Au-delà du phosphate, l'Afrique de l'Ouest attire les convoitises pour ses autres ressources énergétiques et minières. Le Sénégal, par exemple, mise sur ses récents gisements de pétrole et de gaz pour transformer son économie. La production du champ Sangomar, lancée en 2024, et le développement du projet gazier Grand Tortue Ahmeyim (GTA), en collaboration avec la Mauritanie, sont suivis de près. Ces projets suscitent des espoirs considérables en matière de revenus et d'industrialisation. Cependant, ils posent aussi des questions cruciales sur la gestion des recettes, la transparence et la répartition des bénéfices. Les leçons tirées des conflits liés au phosphate pourraient s'avérer précieuses pour éviter les mêmes écueils dans le secteur des hydrocarbures.

L'actualité du 3 septembre 2026 est dominée par ces enjeux. Pendant que les projecteurs sont braqués sur le pétrole et le gaz, le phosphate, ressource tout aussi stratégique, demeure un baromètre des tensions entre développement économique et justice sociale.
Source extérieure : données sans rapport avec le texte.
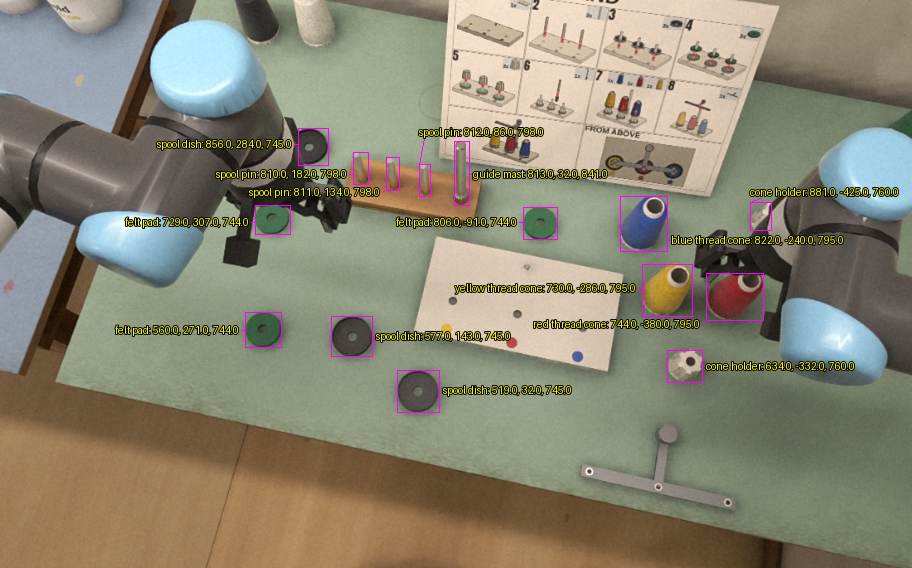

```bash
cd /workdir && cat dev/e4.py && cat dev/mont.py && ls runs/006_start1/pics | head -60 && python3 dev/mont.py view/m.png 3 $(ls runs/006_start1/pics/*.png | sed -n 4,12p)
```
Dans un contexte où l'orpaillage illégal sévit au Burkina Faso et au Mali, l'Afrique de l'Ouest apparaît comme une région où la course aux ressources s'accélère, souvent au détriment des populations et de l'environnement. La question n'est plus seulement de savoir qui contrôle les ressources, mais comment les transformer en levier de développement durable pour les pays et leurs habitants.

Loin de se limiter à un simple minerai, le phosphate cristallise des enjeux qui dépassent largement le secteur minier : souveraineté alimentaire, justice sociale, équilibres géopolitiques. Alors que l'Afrique de l'Ouest s'engage dans une nouvelle ère d'exploitation de ses ressources, les précédents comme Agnam rappellent que la légitimité des projets extractifs dépendra de leur capacité à bénéficier à tous. L'attention mondiale se tourne vers la région, mais c'est aux acteurs locaux qu'il reviendra de définir un modèle qui concilie intérêts économiques et aspirations des peuples.